秋希が一枚戸を渡してきて、もう一回。うまくいった――と思ったら、やはりズレて吹き飛ばされてしまう。どうやら一斉に塞がないとズレるっぽいな。また坂橋が持ってくると、俺は貰ってから止める。
「待て! 三人でふさいだほうがよさそうだ」
「マジで?」
「ああ。どうにもズレちまうみたいで、一斉にやらないとダメみたいだ」
「どっからやりゃいいんだ」
「今俺が立ってるとこあたりが一番いい」
示すように、自分の足もとを指さす。やがて秋希も来て、同じことを教えておいた。三人で声を合わせながら、一斉に戸を放す。やや危ない部分もあったが、上手く嵌まってくれた。
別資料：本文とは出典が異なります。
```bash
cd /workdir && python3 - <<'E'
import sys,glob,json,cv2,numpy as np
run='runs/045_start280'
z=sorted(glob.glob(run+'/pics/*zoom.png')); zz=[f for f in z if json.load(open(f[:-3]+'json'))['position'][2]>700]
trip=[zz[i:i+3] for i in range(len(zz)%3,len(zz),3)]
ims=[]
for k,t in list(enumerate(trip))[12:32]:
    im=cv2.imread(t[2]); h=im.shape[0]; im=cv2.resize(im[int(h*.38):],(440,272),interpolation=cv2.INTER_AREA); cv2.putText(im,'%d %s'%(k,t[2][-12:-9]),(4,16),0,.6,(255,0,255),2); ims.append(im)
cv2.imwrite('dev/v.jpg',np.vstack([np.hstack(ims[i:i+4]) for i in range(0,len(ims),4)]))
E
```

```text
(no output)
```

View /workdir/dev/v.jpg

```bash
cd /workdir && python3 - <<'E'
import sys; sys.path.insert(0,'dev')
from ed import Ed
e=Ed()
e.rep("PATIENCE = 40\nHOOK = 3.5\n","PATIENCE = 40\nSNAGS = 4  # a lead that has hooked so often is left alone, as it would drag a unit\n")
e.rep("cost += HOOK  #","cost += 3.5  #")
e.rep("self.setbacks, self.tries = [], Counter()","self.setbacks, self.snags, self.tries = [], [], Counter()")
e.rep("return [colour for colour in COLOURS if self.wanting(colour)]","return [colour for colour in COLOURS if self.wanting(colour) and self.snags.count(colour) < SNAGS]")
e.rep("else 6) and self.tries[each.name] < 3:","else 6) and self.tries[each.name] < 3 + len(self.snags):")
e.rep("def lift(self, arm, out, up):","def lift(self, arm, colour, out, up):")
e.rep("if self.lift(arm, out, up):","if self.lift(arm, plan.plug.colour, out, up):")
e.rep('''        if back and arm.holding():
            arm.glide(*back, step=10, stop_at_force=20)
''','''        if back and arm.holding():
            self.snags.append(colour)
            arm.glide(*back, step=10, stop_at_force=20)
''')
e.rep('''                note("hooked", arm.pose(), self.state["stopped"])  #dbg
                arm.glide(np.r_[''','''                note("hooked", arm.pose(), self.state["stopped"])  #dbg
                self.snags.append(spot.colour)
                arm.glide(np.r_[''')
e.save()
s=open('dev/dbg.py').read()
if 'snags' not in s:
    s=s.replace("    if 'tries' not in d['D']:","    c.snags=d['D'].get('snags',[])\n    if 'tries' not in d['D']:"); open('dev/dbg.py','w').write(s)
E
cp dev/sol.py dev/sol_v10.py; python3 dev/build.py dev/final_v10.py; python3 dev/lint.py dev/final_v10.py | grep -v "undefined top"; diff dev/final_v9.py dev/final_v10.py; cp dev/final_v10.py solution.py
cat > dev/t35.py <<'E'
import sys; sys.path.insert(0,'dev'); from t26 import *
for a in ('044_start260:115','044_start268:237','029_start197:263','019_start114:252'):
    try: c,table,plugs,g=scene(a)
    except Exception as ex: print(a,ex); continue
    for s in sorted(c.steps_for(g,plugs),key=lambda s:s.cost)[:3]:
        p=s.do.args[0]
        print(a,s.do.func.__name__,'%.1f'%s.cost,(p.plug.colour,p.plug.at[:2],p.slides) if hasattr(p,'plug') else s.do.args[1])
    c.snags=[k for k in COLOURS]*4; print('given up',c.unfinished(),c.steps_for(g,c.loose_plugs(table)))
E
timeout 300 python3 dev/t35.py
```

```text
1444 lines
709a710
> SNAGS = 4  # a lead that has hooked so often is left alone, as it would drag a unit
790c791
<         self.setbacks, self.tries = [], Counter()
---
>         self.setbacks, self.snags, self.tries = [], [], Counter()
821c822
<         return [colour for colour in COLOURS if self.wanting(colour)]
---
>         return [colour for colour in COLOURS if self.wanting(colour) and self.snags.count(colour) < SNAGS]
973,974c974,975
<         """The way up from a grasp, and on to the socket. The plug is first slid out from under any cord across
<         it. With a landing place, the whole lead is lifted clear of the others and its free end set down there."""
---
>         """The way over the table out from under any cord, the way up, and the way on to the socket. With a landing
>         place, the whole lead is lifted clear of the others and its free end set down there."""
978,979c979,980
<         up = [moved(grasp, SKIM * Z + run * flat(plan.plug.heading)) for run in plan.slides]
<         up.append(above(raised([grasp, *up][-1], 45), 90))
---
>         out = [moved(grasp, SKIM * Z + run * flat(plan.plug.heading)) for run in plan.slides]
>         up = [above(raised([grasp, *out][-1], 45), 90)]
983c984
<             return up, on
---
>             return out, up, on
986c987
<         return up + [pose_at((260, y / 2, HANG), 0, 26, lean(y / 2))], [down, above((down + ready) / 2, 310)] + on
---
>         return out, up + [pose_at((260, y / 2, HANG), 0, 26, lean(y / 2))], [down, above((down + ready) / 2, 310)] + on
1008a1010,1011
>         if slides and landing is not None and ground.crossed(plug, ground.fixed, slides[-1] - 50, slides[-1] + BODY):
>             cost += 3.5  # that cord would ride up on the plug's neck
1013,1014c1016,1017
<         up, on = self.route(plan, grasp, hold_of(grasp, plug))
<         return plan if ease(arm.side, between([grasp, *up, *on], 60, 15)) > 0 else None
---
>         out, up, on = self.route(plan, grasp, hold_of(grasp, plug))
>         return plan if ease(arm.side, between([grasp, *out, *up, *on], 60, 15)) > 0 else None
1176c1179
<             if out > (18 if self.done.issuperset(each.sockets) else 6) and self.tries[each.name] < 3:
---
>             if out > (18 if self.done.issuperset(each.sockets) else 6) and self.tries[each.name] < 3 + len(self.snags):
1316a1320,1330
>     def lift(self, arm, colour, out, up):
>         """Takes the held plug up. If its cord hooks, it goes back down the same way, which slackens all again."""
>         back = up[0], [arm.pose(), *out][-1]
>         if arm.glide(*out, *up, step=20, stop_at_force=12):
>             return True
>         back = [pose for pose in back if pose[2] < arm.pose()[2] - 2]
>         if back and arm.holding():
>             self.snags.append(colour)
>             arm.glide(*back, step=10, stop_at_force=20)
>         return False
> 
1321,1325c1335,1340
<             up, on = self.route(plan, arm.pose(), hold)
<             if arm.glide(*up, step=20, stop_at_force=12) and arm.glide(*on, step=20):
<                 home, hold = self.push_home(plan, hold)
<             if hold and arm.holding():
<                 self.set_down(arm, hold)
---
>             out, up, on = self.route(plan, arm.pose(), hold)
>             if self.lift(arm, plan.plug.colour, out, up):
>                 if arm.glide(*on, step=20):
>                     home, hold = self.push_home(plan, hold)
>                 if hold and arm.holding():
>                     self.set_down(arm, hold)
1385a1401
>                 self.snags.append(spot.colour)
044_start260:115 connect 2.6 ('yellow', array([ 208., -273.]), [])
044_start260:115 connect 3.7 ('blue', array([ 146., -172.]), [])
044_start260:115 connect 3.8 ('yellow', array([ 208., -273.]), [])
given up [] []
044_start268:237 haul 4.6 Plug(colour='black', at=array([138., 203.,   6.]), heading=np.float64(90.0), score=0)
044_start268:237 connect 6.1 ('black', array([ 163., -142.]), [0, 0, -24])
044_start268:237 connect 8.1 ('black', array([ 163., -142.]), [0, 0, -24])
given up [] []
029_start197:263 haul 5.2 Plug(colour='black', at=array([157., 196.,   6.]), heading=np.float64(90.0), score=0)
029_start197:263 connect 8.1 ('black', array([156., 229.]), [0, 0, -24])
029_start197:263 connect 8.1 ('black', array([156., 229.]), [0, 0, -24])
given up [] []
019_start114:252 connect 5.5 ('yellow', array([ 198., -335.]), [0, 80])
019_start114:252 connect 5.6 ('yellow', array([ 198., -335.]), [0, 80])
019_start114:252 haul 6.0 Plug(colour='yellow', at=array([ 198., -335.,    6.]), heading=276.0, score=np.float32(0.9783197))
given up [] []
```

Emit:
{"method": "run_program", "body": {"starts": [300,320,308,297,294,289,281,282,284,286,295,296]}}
俺は急いで身をかがめて、廊下の壁をつたいながら涼野の元へ寄る。塞いだ入り口部分を抜けて、身を低くしながら壁際へ。やはり風はこちらまで来るようで、俺も打ち付けられてしまう。だが幸いホースはすぐそこにあったので、それを掴んで涼野と自分の体へと巻き付ける。
「手ェ空いてる奴は引っ張ってくれ!」
固く結べたところで、俺は手を挙げる。向こうで秋希と坂橋、それに歩けないだろうに、杏子も手を貸してくれていた。
「行くよ、トオル!」
ああ、と返事をすると、早速引っ張り始める。塞いだ戸にぶつからないよう、俺は持ち手を短くしながらなるべくそちらを避ける。俺も風にあおられながら、しっかりと地面を足で握るよう踏みながら耐える。だが風の勢いは増すばかりで、ついに塞いでいた戸もわずかにズレて、結果的に吹き飛ばされてしまった。あと少しという所で、俺たちは教室へと吸いこまれそうになる。その分重さも増したのか、秋希たちも引っ張っていた手が緩まっていく。
「くそっ」
俺は片手を入り口のレールへと置いて、もがく。それでも力が足りないのか、ホースはなかなか引かれなかった。
「小暮……手ぇ貸せっ」
先頭で歯を食いしばりながら、坂橋は呼びかける。あと一人いれば、引っ張れるだろうに。
「お願い小暮君っ! 二人を死なせないで!」
「マサト!」
呼びかけには答えるように、小暮は顔を上げる。そして俺たちを交互に見やってからまた目を丸くした。
「バカヤロー! トオルと涼野を死なせる気か!」
「小暮ぇっ!」
腕も限界に達し、つい叫んでしまう。筋肉がけいれんして、地面を支える脚も水滴で滑ってしまう。雨を一身に受けるせいで、身体も冷えていく。さらに手もかじかんできて、上手く力が入らない。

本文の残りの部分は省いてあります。